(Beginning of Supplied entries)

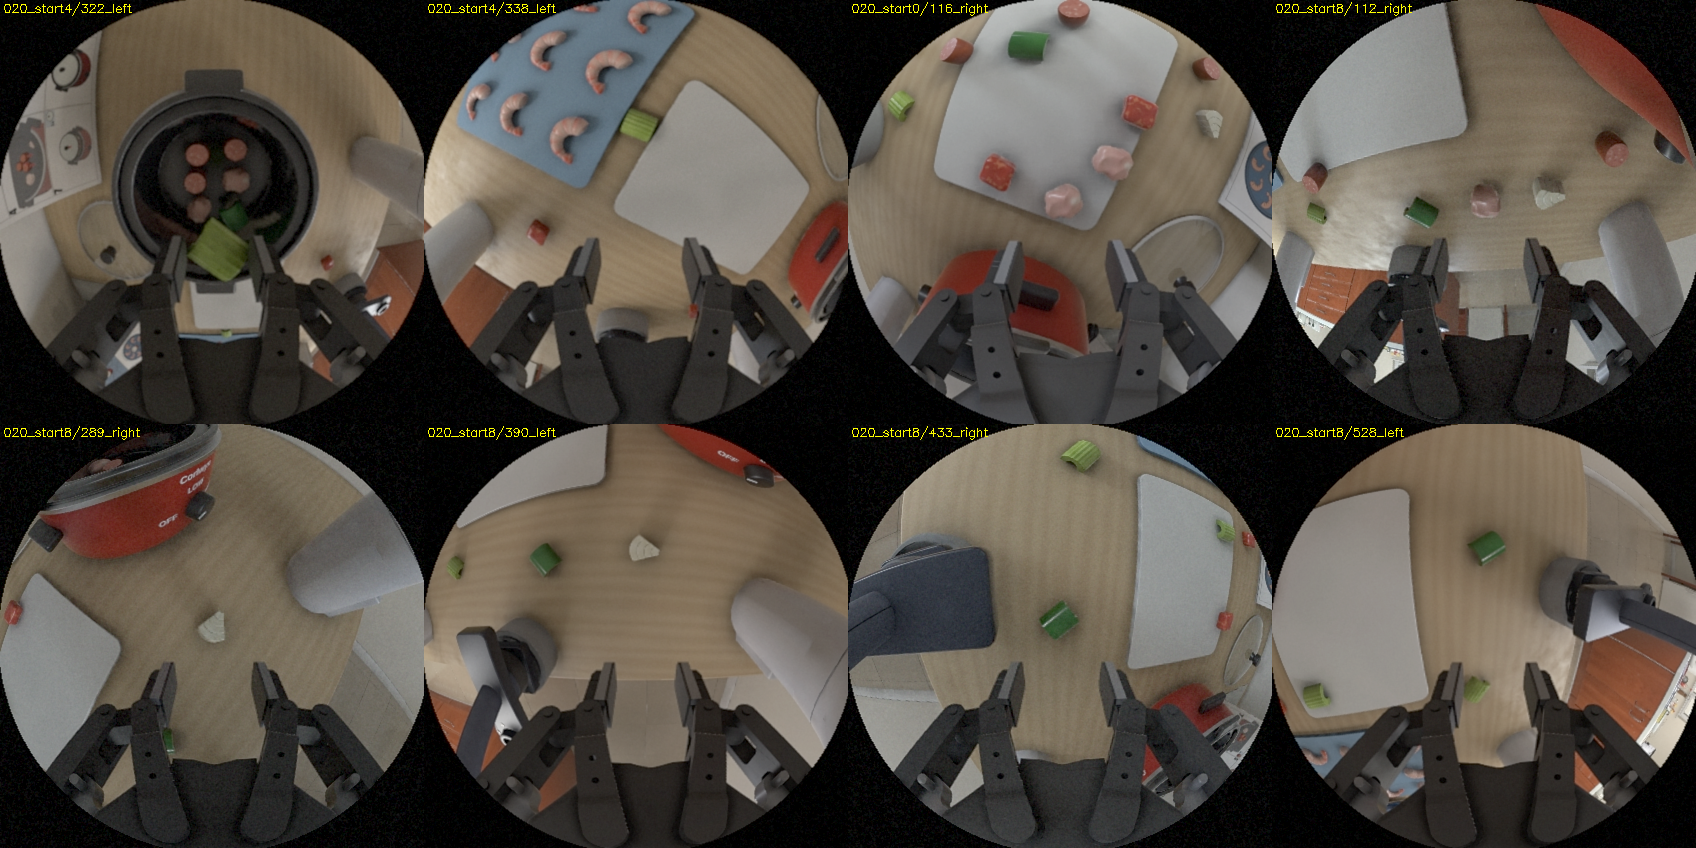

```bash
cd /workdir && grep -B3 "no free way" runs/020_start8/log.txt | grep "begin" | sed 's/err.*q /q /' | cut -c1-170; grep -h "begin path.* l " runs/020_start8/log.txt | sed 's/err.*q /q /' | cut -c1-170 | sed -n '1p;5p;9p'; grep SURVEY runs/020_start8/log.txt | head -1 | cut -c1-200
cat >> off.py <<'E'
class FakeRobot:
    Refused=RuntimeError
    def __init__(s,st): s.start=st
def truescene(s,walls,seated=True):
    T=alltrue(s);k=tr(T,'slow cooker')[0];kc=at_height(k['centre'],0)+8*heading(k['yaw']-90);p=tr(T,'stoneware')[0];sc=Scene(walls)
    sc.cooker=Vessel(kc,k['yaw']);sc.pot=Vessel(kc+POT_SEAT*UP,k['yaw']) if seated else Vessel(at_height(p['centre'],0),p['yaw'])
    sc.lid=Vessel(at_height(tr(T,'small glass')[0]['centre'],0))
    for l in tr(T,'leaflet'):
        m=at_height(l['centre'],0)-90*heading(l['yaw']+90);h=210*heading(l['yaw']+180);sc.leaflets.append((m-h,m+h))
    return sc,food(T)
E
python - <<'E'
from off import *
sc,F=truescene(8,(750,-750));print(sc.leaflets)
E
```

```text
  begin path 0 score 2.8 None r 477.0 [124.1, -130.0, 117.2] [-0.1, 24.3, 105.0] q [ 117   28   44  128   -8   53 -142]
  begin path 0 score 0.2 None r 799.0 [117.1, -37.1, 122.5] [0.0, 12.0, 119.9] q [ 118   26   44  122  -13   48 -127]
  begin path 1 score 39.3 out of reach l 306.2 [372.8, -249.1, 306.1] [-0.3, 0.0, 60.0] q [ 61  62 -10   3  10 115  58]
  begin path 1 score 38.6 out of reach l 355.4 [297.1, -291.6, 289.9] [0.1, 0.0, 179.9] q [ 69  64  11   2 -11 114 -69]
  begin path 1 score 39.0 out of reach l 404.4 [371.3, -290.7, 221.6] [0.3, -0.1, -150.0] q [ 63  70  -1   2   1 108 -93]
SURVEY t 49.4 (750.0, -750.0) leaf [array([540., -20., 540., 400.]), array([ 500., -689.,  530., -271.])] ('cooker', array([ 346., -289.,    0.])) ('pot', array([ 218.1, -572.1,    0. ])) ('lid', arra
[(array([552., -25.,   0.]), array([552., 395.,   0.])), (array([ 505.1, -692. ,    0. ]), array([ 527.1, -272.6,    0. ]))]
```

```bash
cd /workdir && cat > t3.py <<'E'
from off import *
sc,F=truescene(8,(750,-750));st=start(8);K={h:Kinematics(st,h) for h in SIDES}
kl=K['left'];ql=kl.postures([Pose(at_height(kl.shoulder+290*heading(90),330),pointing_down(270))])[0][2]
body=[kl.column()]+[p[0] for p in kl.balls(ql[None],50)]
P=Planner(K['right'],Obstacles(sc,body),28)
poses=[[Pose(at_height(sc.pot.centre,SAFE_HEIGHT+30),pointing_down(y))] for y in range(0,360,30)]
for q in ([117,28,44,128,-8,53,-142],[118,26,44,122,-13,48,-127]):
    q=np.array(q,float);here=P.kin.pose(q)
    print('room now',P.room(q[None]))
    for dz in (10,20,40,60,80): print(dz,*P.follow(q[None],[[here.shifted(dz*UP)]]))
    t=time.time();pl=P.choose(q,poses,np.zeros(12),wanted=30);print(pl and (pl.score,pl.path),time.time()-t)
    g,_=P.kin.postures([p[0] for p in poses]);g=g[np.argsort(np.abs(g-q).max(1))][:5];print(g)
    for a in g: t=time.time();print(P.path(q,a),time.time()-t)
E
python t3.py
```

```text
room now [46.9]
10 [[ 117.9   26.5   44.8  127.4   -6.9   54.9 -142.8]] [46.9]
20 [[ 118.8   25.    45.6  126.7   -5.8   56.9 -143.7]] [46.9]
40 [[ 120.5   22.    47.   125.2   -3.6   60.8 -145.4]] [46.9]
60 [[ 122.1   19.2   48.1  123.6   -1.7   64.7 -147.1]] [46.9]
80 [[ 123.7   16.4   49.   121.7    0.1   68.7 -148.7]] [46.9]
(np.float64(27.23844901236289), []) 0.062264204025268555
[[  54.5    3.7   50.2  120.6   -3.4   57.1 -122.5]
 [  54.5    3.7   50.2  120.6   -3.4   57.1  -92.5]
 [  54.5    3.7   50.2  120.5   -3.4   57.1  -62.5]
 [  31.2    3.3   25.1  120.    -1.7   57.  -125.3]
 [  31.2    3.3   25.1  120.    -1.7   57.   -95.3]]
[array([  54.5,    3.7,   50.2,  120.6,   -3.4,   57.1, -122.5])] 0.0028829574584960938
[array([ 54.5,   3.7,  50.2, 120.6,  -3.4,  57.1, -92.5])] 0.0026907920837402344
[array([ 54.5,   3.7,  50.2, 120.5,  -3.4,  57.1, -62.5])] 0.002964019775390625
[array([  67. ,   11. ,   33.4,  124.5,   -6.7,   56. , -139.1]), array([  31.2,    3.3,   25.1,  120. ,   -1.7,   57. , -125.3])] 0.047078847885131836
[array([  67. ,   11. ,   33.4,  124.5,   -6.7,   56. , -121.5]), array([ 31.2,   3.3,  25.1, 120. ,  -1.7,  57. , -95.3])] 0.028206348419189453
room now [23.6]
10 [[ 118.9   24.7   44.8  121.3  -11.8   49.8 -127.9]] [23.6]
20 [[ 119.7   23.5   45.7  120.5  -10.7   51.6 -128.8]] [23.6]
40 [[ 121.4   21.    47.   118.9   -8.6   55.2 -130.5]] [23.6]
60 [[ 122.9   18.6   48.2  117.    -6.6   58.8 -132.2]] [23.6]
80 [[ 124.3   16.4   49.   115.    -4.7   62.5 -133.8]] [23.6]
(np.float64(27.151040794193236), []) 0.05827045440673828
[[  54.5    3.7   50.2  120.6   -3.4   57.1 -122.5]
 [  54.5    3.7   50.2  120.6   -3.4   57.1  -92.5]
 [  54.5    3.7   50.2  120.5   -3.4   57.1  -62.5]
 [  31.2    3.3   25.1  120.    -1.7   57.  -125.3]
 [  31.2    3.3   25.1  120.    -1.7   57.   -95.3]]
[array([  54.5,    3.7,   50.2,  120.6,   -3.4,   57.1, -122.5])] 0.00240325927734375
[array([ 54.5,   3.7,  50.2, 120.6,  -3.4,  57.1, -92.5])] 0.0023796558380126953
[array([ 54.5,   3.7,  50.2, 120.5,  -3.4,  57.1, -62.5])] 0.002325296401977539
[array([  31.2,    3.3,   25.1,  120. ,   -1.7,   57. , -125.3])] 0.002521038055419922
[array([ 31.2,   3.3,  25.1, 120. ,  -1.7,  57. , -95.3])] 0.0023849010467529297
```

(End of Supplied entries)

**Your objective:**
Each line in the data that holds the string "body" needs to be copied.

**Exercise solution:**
body=[kl.column()]+[p[0] for p in kl.balls(ql[None],50)]
P=Planner(K['right'],Obstacles(sc,body),28)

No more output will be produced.